Akibatnya, demokrasi perwakilan di Indonesia saat ini mengalami masalah disconnected
electoral yaitu adanya keterputusan relasi antara wakil dengan yang diwakili. Sehingga seringkali
tindakan yang dilakukan oleh para wakil tidak linier dengan apa yang menjadi aspirasi dan
keinginan dari orang-orang yang diwakili (publik).

Penyebab munculnya persoalan tersebut selain karena popularitas sebagian kandidat jauh
melebihi kemampuannya untuk menjadi politisi yang andal dan negarawan, juga ditopang oleh
semakin berkembangnya sikap rasional para pemilih terutama “rasional secara materi”.
Implikasinya, money politics menjadi lebih meluas sehingga perilaku pemilih cenderung
mengarah pada munculnya “transaksi material” yang bercorak jangka pendek dan sesaat, bukan
pada “transaksi kebijakan” antara para wakil dengan terwakil.

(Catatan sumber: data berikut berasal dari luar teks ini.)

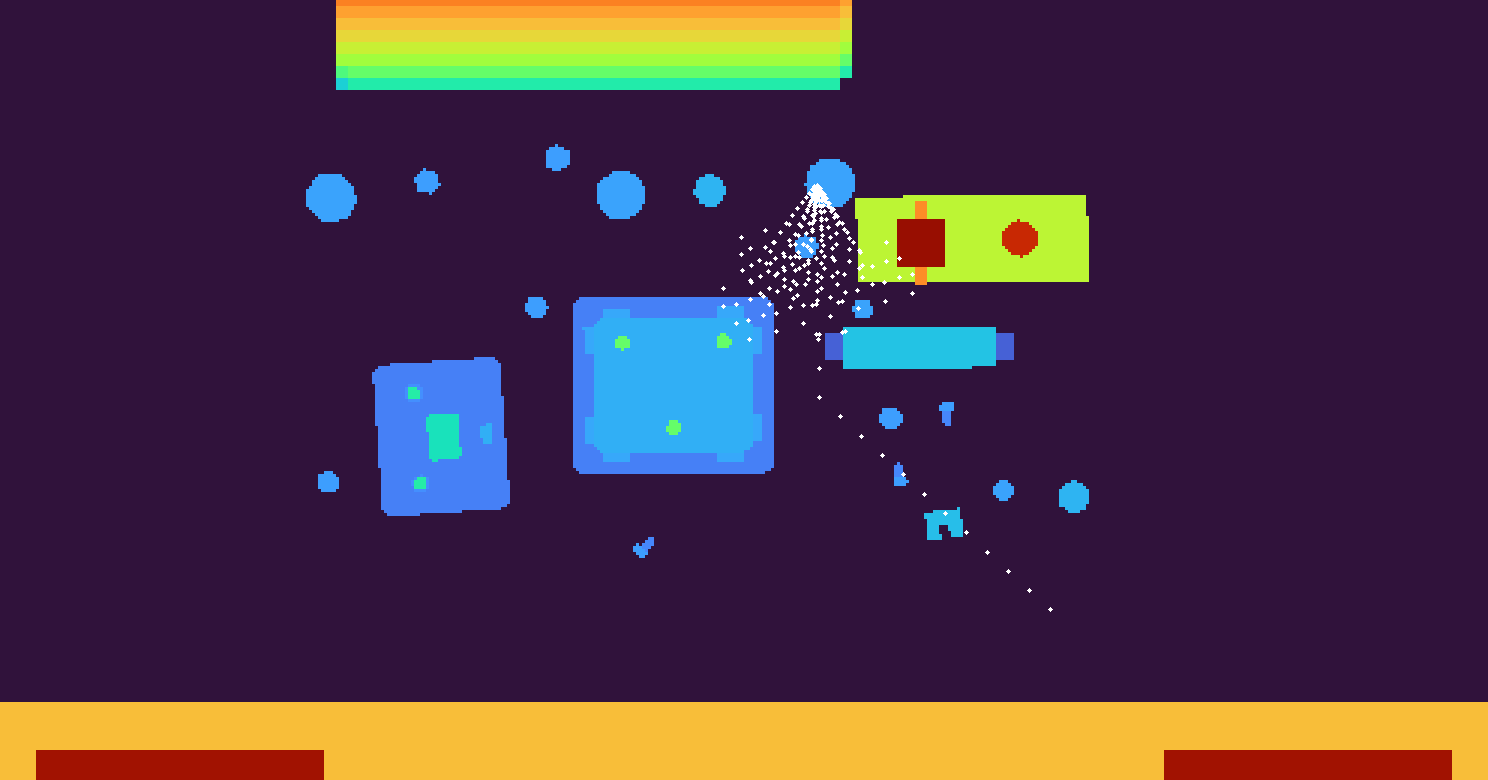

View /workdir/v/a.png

Sebenarnya, ingkar janji dalam politik bukan hanya fenomena khas Indonesia. Di
beberapa negara lain pun hal ini juga terjadi. Penelitian yang dilakukan oleh Susan C. Stokes
(2001), seorang guru besar Ilmu Politik Universitas Chicago terhadap 44 kasus pemilihan
presiden di 15 Negara Amerika Latin selama kurun waktu 1982-1995 menunjukkan adanya
kecenderungan pengingkaran yang cukup tinggi atas janji-janji kampanye. Ada gejala bahwa
para politisi memang berusaha mengambil hati para pemilih ketika berkampanye, tetapi segera
setelah mereka terpilih mereka menentukan kebijakan semau mereka tanpa mempedulikan
preferensi para pemilihnya.
Namun demikian, banyaknya janji-janji palsu dalam kampanye tidak berarti janji politik
menjadi tidak penting. Dalam sebuah negara demokrasi, janji politik adalah hal yang niscaya.
Politik tanpa janji adalah politik yang buruk (Paul B. Kleden: 2013). Setidaknya ada dua arti
penting janji politik. Pertama, mencerminkan visi dan misi seorang calon politisi yang akan
memberikan arah dan panduan yang jelas bagi dirinya dalam mencapai sasaran yang hendak
diraih bila kelak diberi amanah menduduki jabatan publik.

Jika di bandingkan dengan pemilu pada zaman pasca reformasi kasus money politik dan
janji palsu seperti ini tentunya telah ada namun terdapat perbedaan pada bagian
kualitaspartisipasipolitikmasyarakat. Sehingga Dengan demikian karena adanya kasus seperti ini,
menyebabkan rusaknya nilai-nilai demokrasi dalam suatu pemilihan umum. Hal ini tentu
menjadi sebuah permasalahan yang cukup besar yang seharusnya dikaji kembali, baik oleh
orang-orang yang yang berkecimpung dalam partai politik ataupun pada ilmu politik sehingga
kasus yang seperti ini tidak terjadi lagi kedepannya.